A limitation of this review is the heterogeneity of the data collected among all the studies. There is variability in the published literature regarding the injuries and surgical methods analyzed and the model of DOTR/DOTL used by various institutions. In addition, the studies included in this review were retrospective and the majority included a before and after design. A major disadvantage of before and after studies is that large changes can be made in processes and healthcare systems that affect outcomes, confounding the outcomes related to the specific intervention being studied [25]. As a result, there is a potential for a lack of generalizability of these findings. To account for this limitation, multiple studies have run mathematical and graphical simulations to determine situations in which a dedicated emergency operating room is advantageous. Importantly, these models were analyzing trauma of all specialties and often specifically excluded orthopaedic trauma [26]. Additionally, there was no distinction between emergent and urgent trauma, a foundational aspect of this review. Findings amongst these studies were split, with some favoring a dedicated room [27],[28] while others favored dividing trauma amongst elective ORs [29]. Bowers et al. developed a simulation specifically for orthopaedic trauma and found that the utilization of trauma rooms can be increased by scheduling elective cases within the “dedicated” trauma time [30]. However, this model did report any morbidity or mortality outcomes related to potential delays in delivery of trauma care.

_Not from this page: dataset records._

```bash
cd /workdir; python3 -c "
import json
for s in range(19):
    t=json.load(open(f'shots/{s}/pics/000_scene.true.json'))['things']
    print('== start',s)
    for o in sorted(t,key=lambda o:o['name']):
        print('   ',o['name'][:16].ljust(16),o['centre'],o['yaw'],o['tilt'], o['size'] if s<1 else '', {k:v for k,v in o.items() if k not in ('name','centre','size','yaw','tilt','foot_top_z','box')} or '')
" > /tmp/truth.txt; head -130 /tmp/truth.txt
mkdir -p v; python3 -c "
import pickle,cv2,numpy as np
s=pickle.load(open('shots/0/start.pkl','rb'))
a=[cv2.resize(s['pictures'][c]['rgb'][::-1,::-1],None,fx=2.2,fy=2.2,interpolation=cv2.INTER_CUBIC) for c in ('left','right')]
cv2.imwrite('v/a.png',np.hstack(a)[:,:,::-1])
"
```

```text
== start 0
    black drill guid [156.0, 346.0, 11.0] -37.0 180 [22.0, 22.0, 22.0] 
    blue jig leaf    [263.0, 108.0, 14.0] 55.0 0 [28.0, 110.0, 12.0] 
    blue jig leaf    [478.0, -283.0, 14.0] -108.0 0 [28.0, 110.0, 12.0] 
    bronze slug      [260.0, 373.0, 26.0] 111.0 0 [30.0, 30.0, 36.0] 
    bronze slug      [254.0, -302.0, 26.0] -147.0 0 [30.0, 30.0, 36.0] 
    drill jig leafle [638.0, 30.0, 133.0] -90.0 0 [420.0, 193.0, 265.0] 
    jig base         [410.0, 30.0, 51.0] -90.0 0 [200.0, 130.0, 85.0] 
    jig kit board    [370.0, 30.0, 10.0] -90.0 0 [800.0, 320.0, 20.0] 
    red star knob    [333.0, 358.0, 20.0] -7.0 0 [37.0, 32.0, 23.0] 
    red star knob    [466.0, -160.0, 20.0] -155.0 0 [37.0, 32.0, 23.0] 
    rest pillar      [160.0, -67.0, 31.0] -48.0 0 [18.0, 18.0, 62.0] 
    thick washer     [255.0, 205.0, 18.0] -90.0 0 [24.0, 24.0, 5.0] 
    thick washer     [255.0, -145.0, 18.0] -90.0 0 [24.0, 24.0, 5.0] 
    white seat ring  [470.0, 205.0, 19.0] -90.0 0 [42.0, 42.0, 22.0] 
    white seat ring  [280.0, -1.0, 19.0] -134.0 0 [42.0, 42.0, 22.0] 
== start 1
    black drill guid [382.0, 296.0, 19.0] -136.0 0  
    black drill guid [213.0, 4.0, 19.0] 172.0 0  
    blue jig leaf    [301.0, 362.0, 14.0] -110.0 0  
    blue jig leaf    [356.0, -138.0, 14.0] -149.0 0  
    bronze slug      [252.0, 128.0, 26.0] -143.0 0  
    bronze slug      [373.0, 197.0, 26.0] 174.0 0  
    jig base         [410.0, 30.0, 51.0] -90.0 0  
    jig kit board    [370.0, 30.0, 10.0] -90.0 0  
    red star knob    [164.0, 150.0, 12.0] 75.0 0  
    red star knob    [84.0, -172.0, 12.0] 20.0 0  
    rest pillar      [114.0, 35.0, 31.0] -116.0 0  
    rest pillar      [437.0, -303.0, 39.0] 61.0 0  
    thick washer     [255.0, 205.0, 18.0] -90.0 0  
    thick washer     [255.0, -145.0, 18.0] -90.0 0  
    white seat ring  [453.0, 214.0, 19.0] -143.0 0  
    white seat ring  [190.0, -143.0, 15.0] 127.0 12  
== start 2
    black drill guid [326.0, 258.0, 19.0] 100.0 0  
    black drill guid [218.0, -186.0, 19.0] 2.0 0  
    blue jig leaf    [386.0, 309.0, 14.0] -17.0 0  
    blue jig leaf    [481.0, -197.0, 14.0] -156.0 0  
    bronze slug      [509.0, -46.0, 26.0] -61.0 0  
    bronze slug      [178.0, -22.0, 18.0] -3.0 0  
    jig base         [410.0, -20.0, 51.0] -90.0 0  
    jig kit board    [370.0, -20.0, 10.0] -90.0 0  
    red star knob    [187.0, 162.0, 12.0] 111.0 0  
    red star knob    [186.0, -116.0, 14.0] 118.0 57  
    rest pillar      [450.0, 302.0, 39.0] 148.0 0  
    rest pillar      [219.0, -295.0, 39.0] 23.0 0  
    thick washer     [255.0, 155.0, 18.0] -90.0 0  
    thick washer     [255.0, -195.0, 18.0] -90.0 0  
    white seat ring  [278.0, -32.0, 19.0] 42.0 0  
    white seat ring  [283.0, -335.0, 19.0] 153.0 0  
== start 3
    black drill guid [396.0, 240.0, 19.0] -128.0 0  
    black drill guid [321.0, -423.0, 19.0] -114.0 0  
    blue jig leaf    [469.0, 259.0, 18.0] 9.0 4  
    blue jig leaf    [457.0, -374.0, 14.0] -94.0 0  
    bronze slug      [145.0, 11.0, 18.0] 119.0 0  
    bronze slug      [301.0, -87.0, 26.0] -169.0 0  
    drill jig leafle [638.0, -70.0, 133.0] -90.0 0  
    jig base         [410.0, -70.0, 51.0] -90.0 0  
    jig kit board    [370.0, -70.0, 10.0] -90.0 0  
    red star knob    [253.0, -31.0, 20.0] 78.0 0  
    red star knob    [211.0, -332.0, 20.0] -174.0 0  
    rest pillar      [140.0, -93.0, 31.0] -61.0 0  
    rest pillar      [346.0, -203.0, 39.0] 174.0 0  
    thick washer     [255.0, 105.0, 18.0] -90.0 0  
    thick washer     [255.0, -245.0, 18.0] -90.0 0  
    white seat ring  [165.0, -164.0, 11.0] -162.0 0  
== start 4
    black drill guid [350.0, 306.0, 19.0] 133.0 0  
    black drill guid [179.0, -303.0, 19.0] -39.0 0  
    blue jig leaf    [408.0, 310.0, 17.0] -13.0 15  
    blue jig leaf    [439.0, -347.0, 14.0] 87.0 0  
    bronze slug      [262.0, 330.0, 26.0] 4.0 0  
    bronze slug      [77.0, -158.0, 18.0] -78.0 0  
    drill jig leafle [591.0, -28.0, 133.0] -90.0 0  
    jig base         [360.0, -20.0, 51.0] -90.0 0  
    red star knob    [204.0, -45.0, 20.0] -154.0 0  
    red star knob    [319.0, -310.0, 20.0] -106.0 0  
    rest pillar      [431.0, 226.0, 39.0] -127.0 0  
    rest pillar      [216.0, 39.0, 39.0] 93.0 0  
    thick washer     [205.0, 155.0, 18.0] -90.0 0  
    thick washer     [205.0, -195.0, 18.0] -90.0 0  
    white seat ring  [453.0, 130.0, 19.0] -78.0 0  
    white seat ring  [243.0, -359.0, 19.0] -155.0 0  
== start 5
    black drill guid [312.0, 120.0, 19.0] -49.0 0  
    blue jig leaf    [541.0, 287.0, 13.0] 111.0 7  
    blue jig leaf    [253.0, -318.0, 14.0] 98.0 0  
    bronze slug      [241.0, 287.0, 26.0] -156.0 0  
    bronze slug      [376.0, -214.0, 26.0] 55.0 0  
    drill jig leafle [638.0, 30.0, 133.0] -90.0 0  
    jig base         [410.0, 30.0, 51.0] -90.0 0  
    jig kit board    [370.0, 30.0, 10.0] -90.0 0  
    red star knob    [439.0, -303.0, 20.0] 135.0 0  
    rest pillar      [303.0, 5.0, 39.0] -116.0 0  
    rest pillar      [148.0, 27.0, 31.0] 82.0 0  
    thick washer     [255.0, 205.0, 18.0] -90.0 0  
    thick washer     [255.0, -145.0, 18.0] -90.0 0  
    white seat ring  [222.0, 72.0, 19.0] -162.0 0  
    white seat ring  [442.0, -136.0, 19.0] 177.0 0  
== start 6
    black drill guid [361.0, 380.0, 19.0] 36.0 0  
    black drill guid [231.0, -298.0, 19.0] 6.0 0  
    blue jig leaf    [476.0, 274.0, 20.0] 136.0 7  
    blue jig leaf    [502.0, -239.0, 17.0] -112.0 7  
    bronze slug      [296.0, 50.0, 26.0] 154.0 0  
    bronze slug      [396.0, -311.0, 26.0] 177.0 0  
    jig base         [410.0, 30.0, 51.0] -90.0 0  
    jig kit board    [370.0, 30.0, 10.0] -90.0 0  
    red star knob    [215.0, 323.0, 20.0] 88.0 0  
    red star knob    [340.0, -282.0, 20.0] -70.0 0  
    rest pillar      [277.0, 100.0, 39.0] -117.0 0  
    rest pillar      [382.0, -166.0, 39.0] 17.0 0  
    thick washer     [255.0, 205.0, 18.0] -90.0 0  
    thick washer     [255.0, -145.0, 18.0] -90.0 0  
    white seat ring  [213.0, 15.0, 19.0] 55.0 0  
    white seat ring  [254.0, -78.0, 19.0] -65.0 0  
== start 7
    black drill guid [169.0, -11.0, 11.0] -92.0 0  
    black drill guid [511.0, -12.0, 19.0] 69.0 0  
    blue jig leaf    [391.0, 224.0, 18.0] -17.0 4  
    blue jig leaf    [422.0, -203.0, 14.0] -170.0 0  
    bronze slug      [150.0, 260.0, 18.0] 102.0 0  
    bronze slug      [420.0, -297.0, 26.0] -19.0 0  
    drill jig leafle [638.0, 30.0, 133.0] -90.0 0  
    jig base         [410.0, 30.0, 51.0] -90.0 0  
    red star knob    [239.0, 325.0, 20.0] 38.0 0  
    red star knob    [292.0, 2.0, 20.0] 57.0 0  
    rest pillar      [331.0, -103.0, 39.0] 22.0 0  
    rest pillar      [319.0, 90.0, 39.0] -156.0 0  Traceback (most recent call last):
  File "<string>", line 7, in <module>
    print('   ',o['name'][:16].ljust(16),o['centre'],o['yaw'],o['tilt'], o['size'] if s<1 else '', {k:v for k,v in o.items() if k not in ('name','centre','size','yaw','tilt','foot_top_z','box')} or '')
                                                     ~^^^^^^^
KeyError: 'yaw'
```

This review suggests that DOTRs/DOTLs have favorable effects on after-hours procedures, cost, and surgical complications. There is variability among the data regarding the effect on TTS, DOS, and LOS.
There is evidence to suggest that the DOTR/DOTL is beneficial in many regards for the orthopaedic patient, the orthopaedic surgeon, and in cost savings for the hospital. However, more research must be done to study the effects of the DOTR/DOTL on scheduling for other surgical specialties.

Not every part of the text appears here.